The Business Impact of Changing Worldviews

Many great companies that have fallen share a common characteristic: they did not see their irrelevance coming. They did not look up and revise their view of the world. Their world became stale and the reality around them was rapidly changing.

While most companies believe they are doing fine according to P&L sheets, metrics we commonly use as a life source of our companies, in different conditions and in the middle of a market transformation these metrics are unreliable.

This is where exploratory methods are drastically needed in business: when quarterbacks need to focus on making sense of their world. Large companies like P&G, Fannie Mae, GE, Windows, Wells Fargo, Petco, Ford, HP, Virgin, Redbox, NorthFace, Intel, Clark Realty Capital, Nemours Children’s Hospital, Walgreens, Converse, and others use exploratory partners and processes to understand the world. Their partners focus on the social sciences and how they apply to business.

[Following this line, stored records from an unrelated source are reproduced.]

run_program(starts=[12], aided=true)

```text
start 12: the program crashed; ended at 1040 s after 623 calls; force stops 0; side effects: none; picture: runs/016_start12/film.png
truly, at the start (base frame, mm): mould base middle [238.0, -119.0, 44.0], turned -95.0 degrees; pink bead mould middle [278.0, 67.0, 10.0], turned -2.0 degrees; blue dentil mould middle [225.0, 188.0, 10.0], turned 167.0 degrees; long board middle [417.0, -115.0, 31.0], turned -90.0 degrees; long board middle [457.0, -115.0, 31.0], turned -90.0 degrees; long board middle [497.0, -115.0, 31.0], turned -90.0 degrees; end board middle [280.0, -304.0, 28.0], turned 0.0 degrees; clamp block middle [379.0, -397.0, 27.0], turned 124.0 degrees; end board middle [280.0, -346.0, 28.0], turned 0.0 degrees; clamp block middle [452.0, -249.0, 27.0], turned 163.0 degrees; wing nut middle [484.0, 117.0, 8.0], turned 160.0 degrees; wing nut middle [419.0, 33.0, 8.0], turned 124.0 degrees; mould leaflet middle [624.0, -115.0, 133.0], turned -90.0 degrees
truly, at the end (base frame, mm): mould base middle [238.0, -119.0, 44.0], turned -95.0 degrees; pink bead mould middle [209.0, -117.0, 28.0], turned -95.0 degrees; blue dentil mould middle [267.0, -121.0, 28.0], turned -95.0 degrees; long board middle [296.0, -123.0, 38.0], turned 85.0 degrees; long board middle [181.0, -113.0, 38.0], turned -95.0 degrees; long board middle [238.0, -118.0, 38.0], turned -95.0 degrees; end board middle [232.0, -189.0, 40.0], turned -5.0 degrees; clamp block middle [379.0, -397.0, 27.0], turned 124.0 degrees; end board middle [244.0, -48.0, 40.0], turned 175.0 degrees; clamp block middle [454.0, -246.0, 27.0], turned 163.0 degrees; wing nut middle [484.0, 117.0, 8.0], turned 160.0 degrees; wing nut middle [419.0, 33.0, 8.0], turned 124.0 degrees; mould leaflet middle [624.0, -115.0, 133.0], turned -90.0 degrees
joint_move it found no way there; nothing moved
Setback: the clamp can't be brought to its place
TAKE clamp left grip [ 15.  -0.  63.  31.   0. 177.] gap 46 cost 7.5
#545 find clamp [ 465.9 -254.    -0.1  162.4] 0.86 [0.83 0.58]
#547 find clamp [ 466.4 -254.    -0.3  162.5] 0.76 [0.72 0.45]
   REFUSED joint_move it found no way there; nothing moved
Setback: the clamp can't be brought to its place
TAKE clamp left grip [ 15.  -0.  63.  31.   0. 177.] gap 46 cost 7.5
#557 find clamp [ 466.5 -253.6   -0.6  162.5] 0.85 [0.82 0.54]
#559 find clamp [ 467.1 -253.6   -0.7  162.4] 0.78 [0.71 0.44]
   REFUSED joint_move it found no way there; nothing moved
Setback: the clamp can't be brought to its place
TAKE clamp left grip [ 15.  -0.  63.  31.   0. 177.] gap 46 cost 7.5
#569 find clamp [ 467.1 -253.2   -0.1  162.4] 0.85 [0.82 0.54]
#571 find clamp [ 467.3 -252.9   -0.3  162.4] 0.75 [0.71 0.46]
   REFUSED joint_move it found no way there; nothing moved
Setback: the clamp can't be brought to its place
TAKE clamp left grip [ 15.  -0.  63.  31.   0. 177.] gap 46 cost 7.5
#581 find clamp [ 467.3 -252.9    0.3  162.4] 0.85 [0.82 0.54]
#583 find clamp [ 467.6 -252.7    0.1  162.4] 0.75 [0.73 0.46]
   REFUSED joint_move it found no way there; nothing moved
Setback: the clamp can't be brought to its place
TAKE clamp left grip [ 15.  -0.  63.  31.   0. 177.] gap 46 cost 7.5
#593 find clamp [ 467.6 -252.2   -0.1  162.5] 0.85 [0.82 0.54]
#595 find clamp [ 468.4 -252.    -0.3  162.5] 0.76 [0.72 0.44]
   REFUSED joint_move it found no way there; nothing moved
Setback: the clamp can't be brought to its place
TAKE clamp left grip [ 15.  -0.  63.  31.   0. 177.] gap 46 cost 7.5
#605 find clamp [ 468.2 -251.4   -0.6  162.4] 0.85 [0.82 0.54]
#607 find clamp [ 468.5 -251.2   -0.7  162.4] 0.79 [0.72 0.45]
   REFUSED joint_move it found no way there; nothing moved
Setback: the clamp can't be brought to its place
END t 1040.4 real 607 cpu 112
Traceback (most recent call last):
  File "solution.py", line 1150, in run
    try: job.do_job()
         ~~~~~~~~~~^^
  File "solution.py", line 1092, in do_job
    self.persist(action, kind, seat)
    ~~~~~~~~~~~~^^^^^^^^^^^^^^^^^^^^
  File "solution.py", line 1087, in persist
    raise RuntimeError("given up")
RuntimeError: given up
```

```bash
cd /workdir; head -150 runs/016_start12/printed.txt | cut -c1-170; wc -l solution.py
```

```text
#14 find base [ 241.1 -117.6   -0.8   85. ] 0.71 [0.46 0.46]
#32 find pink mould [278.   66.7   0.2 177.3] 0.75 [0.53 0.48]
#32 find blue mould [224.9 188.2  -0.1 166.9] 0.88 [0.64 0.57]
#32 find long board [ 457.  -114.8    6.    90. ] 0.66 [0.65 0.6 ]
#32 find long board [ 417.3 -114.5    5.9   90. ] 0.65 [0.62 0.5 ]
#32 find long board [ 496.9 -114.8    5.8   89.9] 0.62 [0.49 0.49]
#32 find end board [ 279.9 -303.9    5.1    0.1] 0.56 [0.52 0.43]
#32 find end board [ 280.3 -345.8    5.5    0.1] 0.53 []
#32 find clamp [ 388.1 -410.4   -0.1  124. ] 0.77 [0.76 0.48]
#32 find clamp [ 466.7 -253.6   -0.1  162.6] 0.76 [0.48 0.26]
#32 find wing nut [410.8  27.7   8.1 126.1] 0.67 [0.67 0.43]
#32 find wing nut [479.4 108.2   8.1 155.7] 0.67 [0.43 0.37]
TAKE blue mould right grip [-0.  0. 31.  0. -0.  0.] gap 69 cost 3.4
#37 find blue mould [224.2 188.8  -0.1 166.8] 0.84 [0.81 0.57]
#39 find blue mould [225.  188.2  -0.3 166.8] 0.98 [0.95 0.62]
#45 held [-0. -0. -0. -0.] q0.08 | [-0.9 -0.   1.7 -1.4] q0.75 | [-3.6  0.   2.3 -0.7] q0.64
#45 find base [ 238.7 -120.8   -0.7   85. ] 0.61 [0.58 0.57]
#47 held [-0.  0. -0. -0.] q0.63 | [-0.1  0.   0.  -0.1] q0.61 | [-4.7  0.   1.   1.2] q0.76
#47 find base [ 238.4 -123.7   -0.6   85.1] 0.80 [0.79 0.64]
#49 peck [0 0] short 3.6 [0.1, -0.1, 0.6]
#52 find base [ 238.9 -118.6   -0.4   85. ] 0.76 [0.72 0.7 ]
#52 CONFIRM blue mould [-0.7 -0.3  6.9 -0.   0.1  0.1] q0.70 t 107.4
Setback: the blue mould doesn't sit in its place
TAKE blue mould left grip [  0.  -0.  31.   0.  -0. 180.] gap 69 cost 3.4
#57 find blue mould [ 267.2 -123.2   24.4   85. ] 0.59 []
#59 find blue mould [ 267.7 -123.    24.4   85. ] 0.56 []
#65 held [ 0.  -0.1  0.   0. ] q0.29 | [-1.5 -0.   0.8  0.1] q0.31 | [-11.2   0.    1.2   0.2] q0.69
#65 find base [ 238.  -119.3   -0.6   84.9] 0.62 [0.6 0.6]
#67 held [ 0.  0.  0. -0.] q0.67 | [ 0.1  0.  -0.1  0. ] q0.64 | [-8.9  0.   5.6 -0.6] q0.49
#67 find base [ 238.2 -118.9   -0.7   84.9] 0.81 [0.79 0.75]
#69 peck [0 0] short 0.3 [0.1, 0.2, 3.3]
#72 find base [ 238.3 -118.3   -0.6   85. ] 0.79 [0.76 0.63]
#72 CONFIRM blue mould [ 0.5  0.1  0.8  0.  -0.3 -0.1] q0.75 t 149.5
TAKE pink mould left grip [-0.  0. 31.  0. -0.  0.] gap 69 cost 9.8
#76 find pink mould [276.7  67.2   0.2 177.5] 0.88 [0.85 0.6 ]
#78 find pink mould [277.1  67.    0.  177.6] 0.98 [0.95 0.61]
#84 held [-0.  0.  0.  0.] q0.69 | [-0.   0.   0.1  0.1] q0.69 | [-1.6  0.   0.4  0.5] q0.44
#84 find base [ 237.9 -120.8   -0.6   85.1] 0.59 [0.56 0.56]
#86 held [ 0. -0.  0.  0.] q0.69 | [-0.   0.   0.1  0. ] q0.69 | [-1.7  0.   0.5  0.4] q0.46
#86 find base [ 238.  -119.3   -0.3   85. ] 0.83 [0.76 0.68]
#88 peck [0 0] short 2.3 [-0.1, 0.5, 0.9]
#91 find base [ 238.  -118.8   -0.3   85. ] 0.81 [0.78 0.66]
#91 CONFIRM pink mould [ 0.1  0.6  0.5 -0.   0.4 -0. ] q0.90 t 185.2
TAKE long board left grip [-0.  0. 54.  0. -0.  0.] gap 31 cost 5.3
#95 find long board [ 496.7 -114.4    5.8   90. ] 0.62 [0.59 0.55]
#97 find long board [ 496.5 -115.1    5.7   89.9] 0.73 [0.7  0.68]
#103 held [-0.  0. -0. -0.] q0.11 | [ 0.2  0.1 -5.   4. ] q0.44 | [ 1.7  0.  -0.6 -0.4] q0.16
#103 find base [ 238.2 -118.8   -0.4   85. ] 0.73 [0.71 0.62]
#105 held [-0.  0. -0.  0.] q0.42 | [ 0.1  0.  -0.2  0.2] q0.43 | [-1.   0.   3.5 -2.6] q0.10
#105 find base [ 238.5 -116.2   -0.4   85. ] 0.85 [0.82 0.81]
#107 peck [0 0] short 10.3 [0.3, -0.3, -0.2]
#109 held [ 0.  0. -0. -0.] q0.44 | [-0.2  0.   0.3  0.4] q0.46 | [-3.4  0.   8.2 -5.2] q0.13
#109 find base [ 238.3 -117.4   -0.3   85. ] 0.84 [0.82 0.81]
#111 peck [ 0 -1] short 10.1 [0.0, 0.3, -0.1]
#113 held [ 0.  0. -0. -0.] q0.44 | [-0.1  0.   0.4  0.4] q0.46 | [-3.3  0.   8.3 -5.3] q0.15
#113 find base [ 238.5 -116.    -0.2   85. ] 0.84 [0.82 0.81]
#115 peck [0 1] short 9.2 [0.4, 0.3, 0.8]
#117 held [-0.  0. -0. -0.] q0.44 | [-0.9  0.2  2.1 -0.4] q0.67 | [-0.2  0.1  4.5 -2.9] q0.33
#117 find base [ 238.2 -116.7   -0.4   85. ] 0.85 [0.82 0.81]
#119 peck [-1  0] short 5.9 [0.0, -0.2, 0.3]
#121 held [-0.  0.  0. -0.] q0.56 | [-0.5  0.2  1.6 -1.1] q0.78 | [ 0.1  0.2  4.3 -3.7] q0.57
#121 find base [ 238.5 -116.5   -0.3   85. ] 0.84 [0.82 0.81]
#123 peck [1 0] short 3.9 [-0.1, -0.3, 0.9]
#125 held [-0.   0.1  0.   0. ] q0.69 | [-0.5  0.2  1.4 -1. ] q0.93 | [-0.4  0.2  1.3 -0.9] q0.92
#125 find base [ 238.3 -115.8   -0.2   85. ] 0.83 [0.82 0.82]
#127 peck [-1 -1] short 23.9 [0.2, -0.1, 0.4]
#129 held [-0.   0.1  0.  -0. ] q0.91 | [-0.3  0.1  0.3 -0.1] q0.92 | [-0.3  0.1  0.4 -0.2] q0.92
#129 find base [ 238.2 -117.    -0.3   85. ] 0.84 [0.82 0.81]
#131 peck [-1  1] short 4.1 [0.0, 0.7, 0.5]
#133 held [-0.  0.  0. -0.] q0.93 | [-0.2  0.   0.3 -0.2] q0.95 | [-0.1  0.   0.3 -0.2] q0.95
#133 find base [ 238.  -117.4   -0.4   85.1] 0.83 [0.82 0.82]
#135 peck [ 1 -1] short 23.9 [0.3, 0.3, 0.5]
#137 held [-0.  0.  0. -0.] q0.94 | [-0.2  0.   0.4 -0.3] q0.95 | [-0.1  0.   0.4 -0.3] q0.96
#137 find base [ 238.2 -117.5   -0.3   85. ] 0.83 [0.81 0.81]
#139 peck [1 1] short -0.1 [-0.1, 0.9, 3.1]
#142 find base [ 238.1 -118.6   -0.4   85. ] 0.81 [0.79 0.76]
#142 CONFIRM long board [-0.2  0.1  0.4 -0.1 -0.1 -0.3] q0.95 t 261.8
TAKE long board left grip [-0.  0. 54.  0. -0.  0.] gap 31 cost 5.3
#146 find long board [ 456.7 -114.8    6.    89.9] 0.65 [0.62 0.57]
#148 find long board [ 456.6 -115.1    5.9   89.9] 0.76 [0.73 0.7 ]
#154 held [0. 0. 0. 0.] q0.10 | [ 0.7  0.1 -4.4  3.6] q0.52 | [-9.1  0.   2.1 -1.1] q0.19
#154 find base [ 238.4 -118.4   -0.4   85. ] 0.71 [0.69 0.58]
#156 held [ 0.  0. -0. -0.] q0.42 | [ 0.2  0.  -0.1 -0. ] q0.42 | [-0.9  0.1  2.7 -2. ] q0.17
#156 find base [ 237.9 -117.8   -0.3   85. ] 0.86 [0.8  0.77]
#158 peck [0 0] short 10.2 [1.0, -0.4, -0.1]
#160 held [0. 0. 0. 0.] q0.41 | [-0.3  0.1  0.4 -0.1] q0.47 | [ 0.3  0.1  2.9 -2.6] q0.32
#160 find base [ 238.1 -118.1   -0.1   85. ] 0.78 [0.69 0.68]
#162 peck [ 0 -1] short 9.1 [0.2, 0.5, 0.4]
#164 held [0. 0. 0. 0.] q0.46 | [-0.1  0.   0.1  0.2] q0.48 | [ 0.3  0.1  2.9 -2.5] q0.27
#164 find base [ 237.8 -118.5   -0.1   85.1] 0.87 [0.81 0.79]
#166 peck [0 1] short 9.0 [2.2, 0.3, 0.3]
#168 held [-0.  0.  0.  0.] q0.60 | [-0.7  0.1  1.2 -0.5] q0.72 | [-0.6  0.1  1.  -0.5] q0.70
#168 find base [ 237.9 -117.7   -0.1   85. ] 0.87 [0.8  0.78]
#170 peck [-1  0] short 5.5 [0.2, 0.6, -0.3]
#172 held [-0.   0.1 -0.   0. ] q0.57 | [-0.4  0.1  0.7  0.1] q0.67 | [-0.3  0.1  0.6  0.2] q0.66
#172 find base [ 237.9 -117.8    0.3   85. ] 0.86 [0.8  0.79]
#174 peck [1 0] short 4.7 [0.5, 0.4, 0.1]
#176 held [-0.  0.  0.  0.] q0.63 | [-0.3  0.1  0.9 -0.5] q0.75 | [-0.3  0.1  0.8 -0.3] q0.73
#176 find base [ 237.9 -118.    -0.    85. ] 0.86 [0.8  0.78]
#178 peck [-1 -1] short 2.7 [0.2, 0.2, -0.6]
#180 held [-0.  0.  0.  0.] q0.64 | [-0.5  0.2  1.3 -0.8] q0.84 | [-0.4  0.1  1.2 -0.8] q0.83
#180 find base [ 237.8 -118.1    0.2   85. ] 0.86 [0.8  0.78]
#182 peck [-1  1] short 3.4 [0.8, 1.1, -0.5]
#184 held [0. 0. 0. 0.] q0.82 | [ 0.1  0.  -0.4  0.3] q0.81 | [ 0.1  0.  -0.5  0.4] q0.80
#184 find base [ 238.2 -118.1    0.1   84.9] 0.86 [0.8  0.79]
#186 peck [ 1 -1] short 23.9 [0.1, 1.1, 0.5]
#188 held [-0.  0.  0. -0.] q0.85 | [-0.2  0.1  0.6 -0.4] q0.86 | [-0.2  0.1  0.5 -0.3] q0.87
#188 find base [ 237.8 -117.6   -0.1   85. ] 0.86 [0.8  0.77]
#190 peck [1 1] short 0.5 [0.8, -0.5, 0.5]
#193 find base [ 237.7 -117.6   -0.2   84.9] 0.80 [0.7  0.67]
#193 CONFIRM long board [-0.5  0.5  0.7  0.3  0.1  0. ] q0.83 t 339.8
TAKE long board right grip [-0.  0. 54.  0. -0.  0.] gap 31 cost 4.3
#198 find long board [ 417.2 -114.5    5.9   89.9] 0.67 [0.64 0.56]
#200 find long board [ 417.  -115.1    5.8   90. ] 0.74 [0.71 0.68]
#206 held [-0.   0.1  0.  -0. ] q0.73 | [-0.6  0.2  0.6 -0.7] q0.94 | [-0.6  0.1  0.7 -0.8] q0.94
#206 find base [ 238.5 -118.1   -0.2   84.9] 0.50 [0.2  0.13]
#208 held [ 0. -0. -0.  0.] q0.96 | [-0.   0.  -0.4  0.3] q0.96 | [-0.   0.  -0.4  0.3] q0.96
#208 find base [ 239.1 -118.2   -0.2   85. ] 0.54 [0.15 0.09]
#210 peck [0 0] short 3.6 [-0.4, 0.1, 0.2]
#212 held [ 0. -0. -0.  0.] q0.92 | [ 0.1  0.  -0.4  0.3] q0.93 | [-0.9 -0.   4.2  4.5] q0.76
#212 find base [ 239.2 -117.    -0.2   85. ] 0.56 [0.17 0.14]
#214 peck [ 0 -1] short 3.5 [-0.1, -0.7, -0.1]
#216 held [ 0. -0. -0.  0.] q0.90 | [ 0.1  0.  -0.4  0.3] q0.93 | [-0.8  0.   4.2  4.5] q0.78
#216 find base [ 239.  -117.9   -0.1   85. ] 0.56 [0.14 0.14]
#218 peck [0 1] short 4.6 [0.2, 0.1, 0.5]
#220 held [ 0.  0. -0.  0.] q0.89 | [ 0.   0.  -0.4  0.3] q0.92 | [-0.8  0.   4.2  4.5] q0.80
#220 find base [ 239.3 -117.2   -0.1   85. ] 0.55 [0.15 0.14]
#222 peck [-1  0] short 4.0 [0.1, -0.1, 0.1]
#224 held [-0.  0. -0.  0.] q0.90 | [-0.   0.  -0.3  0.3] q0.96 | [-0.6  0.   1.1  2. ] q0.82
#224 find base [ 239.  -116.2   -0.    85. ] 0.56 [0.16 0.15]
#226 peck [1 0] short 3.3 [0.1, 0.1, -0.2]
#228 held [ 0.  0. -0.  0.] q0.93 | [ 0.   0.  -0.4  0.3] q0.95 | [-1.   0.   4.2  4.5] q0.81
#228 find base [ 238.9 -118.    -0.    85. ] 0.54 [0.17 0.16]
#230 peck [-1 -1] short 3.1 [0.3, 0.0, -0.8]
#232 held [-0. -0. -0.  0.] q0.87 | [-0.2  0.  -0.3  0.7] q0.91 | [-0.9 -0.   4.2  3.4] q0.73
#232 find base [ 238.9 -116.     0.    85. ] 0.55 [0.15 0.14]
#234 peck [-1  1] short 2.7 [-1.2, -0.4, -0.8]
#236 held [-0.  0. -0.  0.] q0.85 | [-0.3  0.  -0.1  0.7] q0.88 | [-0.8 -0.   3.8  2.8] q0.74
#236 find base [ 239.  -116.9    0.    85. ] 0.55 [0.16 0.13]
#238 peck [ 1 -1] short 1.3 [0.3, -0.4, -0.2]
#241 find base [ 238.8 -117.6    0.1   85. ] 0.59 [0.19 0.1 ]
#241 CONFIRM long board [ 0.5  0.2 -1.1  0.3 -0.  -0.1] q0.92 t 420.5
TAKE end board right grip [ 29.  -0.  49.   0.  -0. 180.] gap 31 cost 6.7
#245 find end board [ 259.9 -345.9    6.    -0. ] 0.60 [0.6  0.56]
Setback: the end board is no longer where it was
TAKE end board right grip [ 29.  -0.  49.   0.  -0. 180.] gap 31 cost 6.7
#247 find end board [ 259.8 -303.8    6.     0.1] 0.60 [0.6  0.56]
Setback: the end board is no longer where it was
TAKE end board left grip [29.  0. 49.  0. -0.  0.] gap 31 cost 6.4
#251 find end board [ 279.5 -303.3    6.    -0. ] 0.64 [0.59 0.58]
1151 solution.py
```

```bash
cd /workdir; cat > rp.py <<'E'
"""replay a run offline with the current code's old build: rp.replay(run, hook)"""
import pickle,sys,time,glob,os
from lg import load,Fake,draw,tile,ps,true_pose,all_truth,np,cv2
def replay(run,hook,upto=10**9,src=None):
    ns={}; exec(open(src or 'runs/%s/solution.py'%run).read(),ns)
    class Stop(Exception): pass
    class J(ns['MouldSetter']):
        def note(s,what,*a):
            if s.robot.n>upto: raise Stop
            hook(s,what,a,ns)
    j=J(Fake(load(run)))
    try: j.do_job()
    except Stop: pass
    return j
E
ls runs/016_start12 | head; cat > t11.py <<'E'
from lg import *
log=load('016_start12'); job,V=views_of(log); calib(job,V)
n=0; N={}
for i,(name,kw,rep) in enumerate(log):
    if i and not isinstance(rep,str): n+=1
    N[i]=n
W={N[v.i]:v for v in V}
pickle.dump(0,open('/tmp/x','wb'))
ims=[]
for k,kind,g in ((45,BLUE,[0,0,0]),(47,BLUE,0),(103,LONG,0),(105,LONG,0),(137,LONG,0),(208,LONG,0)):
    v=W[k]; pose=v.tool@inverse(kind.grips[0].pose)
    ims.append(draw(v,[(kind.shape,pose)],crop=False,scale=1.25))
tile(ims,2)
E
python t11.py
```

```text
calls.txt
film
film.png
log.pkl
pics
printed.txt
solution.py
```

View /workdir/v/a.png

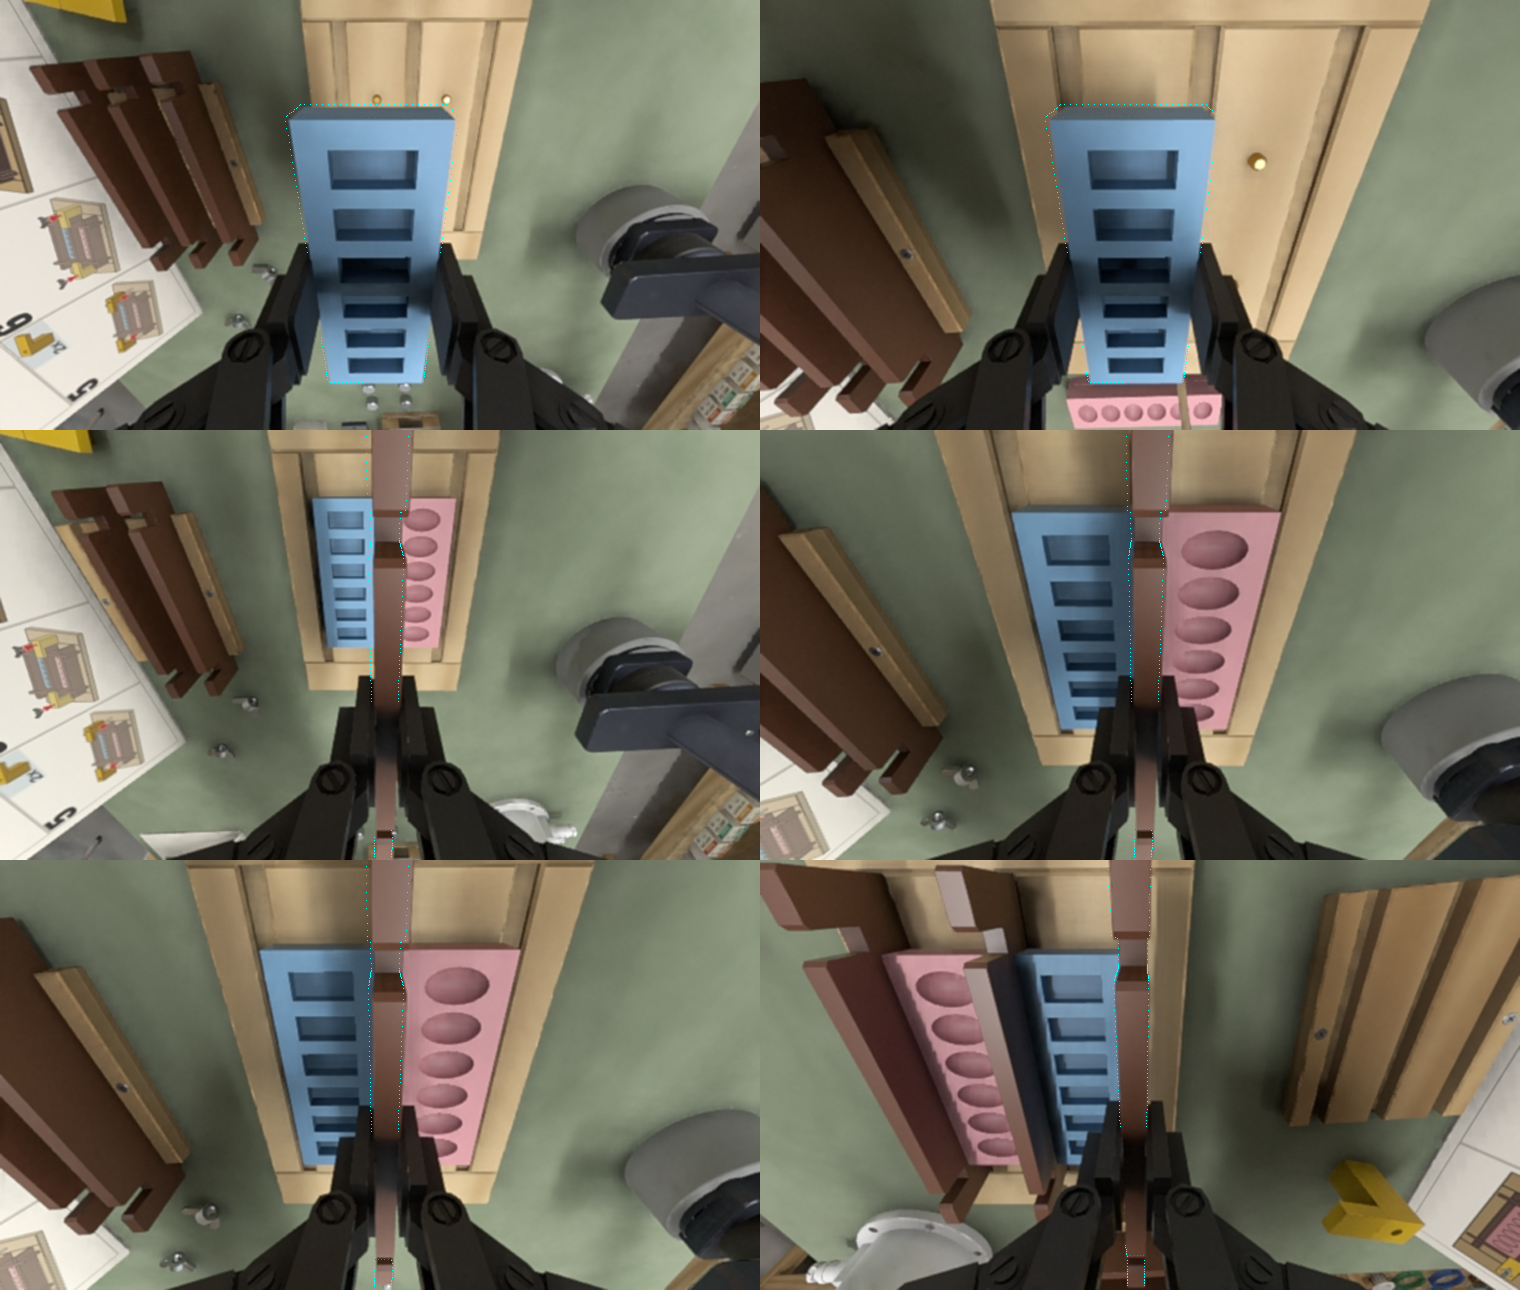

We must understand that the other team or the field of play is not the problem, it is the processes, values, and our business perspectives that create the problems. As theoretical physicist Albert Einstein says, “No problem can be solved from the same level of consciousness that created it.” This means you must use a very different set of tools to understand what’s next for your company.

Exploring the world. Immersing in the wide lens. Disrupting your assumptions. Utilizing a beginner’s mind. Abductive and inductive reasoning. This goes against what is taught in most business schools, but it’s also what has saved massive companies like P&G and many others.

[pullquote align=”right”]“… It would be a sad situation if the wrapper were better than the meat wrapped inside it.”[/pullquote]In today’s business world, we must focus on solving human needs. Instead of focusing all of our efforts on persuasion, like discounts and advertising, we need to explore the world and rethink our assumptions, constantly readjusting them to keep our minds fresh.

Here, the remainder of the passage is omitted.